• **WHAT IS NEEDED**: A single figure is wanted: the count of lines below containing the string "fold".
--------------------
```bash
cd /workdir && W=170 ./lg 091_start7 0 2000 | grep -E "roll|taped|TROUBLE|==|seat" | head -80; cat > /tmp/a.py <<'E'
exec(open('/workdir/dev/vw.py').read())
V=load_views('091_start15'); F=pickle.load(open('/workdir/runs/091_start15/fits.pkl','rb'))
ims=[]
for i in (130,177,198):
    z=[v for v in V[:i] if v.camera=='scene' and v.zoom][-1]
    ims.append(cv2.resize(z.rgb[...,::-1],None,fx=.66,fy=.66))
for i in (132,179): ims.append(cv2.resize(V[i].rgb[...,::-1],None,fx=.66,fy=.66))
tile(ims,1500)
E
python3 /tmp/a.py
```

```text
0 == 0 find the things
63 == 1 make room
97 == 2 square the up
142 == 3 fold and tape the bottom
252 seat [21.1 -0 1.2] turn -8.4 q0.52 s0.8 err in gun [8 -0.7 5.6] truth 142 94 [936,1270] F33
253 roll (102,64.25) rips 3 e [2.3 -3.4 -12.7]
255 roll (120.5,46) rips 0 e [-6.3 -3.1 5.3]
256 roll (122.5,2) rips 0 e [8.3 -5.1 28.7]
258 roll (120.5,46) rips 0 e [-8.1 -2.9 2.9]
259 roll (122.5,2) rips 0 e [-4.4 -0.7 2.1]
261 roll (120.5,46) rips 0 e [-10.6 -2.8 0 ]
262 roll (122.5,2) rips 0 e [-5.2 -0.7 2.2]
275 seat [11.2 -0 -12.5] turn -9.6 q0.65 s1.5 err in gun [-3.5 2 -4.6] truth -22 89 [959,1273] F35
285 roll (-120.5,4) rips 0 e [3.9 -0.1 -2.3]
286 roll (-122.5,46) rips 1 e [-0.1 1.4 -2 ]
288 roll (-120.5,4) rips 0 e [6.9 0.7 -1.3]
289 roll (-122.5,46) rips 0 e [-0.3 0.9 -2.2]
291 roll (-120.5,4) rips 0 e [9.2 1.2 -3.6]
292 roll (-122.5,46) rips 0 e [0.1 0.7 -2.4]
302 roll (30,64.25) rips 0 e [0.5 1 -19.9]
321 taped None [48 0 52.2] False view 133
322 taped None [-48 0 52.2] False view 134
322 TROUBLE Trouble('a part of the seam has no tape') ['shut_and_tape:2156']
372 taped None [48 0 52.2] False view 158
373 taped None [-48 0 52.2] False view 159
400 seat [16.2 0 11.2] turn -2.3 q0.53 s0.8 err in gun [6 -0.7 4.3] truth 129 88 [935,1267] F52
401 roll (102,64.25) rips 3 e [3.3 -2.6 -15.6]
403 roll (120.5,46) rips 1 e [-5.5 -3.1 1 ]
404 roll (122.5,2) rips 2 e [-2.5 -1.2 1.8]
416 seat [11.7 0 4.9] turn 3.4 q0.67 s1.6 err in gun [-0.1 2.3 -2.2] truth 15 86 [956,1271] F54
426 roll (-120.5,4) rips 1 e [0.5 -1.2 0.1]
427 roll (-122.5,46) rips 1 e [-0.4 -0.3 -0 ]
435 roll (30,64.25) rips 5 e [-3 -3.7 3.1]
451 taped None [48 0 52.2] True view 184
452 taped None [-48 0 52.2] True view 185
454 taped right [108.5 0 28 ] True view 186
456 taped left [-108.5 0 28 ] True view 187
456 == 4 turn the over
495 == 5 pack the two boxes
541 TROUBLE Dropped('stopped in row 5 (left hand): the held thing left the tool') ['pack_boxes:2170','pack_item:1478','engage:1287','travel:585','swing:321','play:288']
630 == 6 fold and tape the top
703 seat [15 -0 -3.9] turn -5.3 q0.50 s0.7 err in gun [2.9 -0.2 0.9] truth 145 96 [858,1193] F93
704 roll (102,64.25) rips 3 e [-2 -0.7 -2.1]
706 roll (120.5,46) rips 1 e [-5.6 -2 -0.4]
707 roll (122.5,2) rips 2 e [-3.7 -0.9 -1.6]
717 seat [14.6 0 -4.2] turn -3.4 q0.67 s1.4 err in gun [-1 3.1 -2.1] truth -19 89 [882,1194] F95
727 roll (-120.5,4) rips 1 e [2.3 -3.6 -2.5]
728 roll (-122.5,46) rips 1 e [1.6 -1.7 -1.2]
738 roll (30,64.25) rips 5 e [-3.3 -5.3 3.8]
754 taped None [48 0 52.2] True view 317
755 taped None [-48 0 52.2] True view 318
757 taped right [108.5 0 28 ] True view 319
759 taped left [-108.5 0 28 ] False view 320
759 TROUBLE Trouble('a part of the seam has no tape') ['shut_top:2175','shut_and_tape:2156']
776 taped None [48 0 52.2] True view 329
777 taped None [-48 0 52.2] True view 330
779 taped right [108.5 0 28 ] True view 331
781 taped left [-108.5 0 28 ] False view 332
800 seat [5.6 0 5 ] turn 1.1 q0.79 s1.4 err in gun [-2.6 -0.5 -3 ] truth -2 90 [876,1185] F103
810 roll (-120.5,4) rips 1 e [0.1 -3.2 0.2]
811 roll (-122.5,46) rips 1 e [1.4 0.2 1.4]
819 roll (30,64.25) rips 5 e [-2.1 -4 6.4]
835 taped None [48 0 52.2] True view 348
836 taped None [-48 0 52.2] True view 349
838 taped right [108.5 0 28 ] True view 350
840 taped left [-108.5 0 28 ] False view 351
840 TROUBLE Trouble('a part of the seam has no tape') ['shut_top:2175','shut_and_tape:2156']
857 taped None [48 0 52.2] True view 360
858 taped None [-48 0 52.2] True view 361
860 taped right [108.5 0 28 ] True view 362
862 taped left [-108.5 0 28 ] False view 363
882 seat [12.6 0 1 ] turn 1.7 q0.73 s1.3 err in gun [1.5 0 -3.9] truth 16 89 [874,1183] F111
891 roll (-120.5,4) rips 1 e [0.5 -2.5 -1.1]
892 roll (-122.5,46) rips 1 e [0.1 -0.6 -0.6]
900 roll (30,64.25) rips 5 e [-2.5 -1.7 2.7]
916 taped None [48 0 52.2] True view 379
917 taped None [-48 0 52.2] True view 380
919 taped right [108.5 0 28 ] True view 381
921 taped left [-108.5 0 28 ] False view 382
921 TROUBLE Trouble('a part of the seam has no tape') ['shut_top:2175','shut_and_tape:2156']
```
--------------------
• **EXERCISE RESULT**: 2